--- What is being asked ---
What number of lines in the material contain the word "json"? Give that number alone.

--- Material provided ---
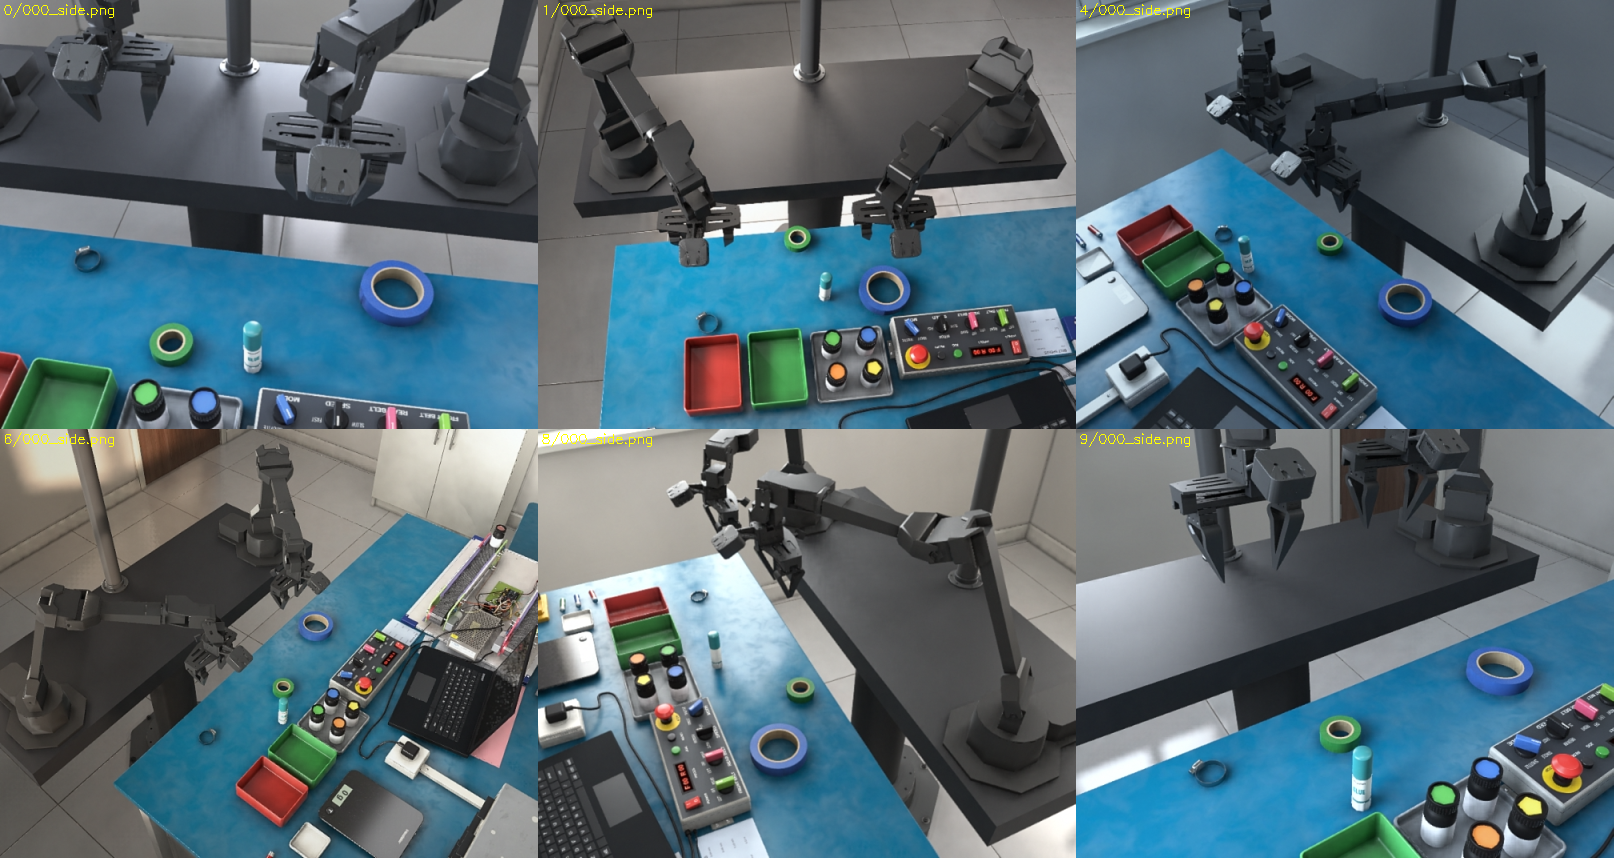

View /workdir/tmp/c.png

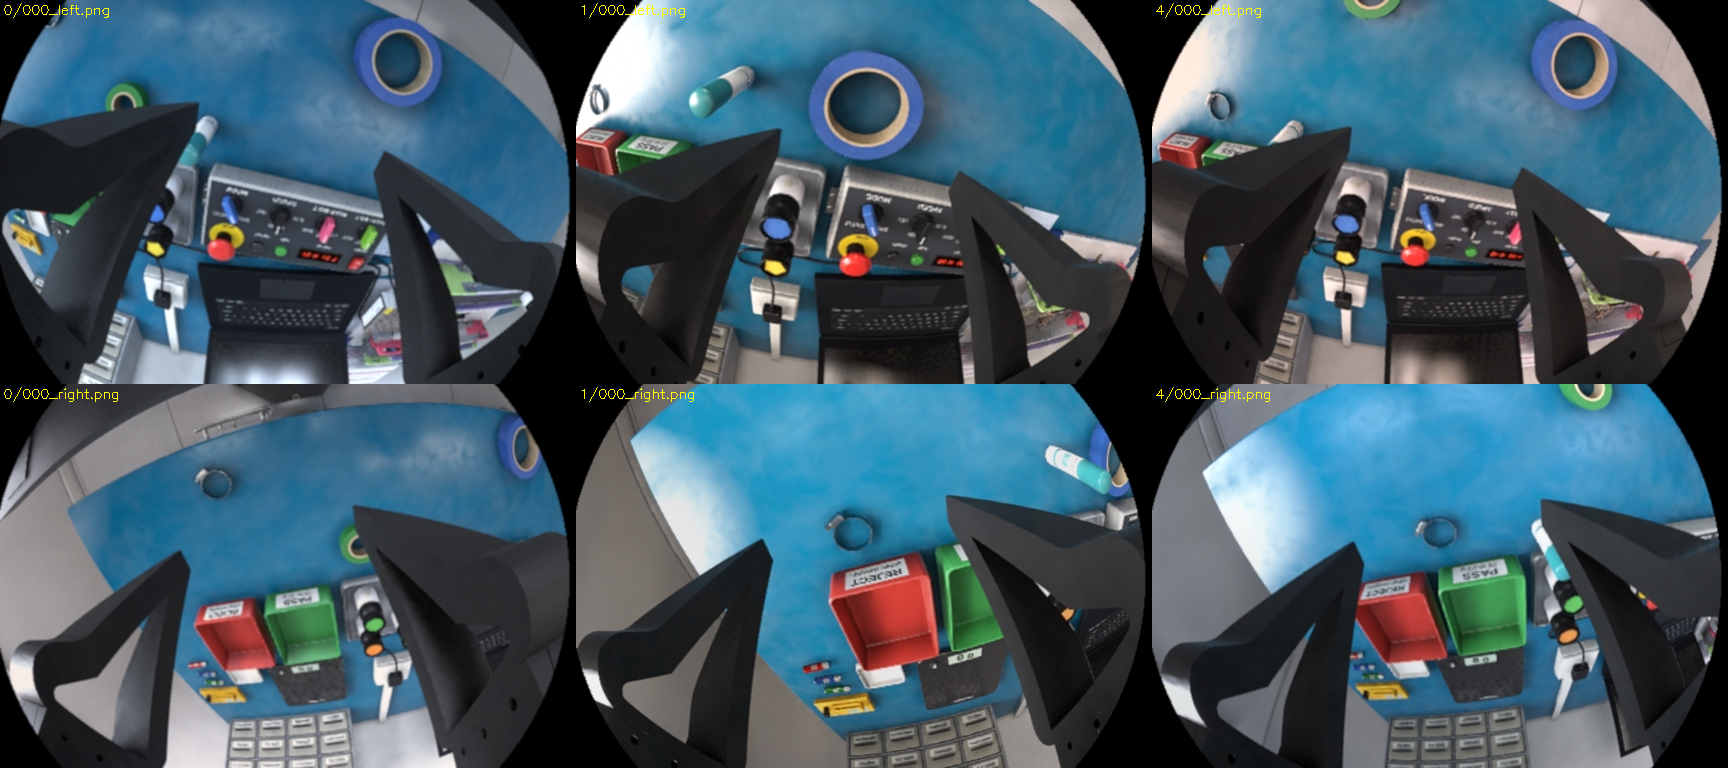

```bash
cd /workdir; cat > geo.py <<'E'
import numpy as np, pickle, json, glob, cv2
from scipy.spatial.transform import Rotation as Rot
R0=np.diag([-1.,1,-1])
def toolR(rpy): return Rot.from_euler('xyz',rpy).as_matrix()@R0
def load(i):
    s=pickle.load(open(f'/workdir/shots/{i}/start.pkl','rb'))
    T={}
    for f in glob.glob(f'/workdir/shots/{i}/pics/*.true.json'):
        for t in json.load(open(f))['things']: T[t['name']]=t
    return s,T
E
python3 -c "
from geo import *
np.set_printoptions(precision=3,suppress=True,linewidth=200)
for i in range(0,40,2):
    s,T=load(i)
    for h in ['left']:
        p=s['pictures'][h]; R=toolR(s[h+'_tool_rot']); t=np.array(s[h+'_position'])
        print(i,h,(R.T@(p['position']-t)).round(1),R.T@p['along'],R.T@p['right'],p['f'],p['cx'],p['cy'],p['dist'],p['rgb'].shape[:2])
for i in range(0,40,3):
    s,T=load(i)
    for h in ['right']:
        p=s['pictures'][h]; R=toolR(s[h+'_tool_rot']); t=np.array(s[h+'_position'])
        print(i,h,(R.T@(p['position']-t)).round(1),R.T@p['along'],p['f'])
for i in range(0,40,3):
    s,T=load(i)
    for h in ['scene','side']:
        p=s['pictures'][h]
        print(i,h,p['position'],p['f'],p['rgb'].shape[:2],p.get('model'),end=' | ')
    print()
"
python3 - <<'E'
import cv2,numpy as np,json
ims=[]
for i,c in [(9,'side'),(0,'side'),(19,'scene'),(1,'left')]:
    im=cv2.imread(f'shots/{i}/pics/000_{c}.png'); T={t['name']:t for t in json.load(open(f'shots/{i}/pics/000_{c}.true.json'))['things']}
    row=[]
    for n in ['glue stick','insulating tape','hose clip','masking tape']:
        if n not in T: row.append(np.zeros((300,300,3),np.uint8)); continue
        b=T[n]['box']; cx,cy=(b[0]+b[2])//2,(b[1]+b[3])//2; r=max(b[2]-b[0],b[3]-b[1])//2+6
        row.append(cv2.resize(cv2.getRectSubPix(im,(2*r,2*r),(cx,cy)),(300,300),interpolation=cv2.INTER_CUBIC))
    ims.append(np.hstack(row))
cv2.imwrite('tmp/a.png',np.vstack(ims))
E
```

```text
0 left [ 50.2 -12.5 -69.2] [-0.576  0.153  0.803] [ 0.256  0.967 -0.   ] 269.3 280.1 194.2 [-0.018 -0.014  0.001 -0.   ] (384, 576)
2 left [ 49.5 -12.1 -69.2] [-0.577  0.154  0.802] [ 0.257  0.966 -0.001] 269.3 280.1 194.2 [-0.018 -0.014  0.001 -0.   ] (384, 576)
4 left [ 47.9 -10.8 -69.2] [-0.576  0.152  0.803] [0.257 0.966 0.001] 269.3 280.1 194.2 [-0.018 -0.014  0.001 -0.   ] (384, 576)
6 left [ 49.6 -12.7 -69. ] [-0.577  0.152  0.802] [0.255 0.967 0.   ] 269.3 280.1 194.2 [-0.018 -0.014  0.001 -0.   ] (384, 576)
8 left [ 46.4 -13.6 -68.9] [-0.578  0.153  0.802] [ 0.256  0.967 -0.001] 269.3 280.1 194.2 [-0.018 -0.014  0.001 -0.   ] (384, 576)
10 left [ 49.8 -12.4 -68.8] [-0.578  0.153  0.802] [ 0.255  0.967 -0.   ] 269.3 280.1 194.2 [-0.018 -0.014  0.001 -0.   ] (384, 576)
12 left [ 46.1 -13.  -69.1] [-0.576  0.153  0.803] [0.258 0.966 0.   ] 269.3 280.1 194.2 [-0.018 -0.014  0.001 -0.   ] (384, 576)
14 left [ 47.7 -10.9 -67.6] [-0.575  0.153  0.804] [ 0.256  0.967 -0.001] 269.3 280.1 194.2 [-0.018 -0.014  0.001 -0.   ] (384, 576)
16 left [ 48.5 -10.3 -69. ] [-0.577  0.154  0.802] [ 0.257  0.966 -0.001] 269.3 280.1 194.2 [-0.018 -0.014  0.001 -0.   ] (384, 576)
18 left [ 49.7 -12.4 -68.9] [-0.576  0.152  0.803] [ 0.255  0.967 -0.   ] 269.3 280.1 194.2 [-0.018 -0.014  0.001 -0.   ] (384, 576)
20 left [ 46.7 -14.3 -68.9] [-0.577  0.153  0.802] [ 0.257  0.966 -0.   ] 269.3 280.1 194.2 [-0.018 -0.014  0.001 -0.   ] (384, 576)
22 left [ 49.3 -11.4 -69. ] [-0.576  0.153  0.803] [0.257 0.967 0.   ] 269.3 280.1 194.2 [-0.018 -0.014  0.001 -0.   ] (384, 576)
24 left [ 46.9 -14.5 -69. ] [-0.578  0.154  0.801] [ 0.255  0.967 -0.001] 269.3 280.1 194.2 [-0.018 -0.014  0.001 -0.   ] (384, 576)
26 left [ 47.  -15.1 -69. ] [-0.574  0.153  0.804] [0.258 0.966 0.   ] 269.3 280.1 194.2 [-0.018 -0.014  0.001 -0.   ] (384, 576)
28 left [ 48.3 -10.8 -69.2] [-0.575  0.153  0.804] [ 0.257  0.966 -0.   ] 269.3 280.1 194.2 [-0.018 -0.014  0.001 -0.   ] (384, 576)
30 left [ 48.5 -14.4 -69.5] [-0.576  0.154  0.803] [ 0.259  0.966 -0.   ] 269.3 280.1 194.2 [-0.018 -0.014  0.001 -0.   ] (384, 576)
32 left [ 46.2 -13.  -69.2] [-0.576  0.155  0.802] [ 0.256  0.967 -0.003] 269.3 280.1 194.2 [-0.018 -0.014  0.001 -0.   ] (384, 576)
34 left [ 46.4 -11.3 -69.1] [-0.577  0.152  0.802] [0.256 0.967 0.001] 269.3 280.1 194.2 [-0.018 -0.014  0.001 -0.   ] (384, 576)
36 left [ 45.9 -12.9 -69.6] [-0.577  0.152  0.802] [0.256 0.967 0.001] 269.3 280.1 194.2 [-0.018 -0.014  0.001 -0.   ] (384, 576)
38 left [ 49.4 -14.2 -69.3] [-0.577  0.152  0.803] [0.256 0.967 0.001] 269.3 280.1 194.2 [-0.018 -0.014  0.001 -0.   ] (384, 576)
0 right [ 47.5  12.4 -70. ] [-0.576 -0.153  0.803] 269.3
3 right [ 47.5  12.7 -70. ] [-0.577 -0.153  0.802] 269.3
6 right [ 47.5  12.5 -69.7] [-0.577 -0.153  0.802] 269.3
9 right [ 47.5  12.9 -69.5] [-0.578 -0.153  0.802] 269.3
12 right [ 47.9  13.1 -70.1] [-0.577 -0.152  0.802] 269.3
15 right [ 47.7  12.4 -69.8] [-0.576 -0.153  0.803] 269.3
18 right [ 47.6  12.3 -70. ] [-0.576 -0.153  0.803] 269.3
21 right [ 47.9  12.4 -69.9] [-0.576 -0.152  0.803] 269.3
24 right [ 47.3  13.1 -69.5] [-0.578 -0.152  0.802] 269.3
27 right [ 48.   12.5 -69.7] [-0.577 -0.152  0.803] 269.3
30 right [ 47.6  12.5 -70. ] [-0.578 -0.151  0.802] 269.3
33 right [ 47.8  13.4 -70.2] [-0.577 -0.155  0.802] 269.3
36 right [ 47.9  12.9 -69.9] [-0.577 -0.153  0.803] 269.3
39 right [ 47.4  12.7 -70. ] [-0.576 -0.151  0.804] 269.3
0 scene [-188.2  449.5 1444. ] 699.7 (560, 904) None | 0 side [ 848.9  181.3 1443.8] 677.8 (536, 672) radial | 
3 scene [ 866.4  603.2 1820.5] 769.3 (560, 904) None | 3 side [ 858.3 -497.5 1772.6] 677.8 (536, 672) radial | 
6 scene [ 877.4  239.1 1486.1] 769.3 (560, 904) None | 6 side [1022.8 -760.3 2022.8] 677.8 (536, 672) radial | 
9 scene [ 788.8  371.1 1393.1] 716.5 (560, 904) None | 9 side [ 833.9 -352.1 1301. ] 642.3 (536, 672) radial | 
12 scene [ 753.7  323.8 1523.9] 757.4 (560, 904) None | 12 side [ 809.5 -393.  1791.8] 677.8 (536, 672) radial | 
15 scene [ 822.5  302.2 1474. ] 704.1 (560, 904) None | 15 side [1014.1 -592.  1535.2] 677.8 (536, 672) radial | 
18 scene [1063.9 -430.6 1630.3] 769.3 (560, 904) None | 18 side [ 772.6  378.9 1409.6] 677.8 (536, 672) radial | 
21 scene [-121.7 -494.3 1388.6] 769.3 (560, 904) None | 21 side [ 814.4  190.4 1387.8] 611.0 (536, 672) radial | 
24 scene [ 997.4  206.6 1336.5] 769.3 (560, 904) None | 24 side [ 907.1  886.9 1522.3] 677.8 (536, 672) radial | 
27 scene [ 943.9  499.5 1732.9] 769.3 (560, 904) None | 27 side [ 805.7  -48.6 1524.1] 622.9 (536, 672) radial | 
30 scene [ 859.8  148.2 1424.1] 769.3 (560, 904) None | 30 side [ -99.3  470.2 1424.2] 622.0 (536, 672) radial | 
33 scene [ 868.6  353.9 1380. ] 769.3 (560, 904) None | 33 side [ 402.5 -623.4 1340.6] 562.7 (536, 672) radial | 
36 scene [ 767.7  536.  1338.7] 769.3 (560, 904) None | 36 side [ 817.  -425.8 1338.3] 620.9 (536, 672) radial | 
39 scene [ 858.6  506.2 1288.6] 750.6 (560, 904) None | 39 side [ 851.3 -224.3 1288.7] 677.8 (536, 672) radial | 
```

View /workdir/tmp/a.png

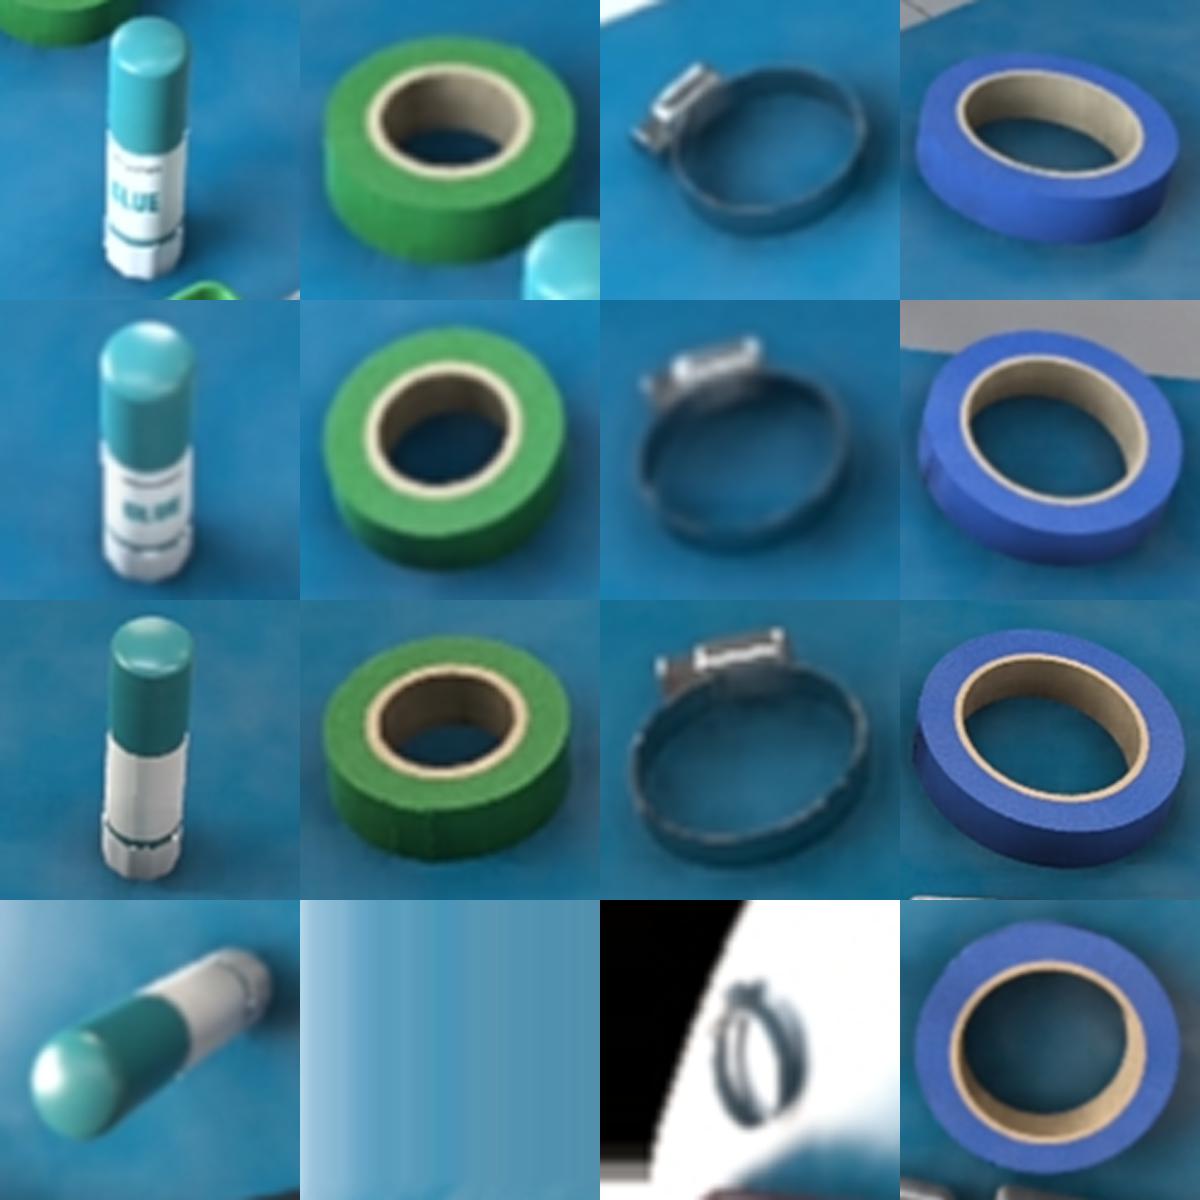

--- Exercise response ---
5